RUSSIA, UKRAINE SET TO SIGNIFICANTLY EXPAND AGRICULTURAL OUTPUT

       PARIS: Russia and Ukraine are set to significantly expand their agricultural plantings this year as higher prices for commodities such as wheat, coarse grains and rice spur farmers to expand their plantings, the U.N. Food and Agriculture Organization said Thursday. 
       Aggregate output of wheat in the European members of the Commonwealth of Independent States, a loose alliance of ex-Soviet nations, is forecast to rise 13 percent this year to 73 million tons, the FAO said in a statement. The FAO and World Bank are taking part in meetings in Paris this week on financing farming in eastern Europe and Central Asia. 
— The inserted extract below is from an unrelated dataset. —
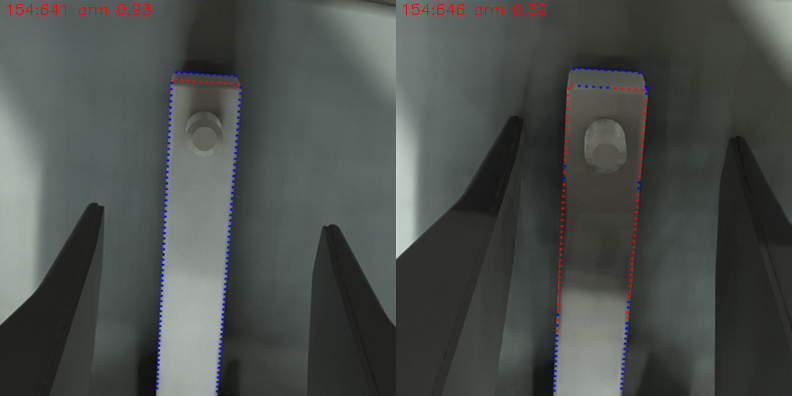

       Russia and Ukraine will expand their wheat plantings this year by 2.4 million hectares (5.9 million acres) to 33.8 million hectares (83.5 million acres). In Russia alone, total plantings of all grains is expected to reach 46 million hectares (113 million acres) this year, 2.6 million hectares more than in 2007, the FAO said. 

       The FAO is organizing a two-day meeting in Paris to discuss the agricultural potential of countries in central and eastern Europe, the Caucasus and Central Asia. 

       Lured by soaring food prices, corporations — both domestic and foreign — have been snapping up land in southern Russia's fertile "black earth" region, replacing inefficient Soviet-style collective farming with modern farming techniques and economies of scale. Russian government officials recently announced plans to transform the country into the world's leading grain exporter within five years. 

       High oil prices, changing diets, urbanization, expanding populations, flawed trade policies, extreme weather, growth in biofuel production and speculation have sent food prices soaring worldwide, trigging protests from Africa to Asia and raising fears that millions more will suffer malnutrition. 

        Internationally, overall food prices have risen 83 percent in three years, according to the World Bank. Part of the increase is the result of adverse weather in major grain-producing regions, with spillover effects on crops and livestock competing for the same land.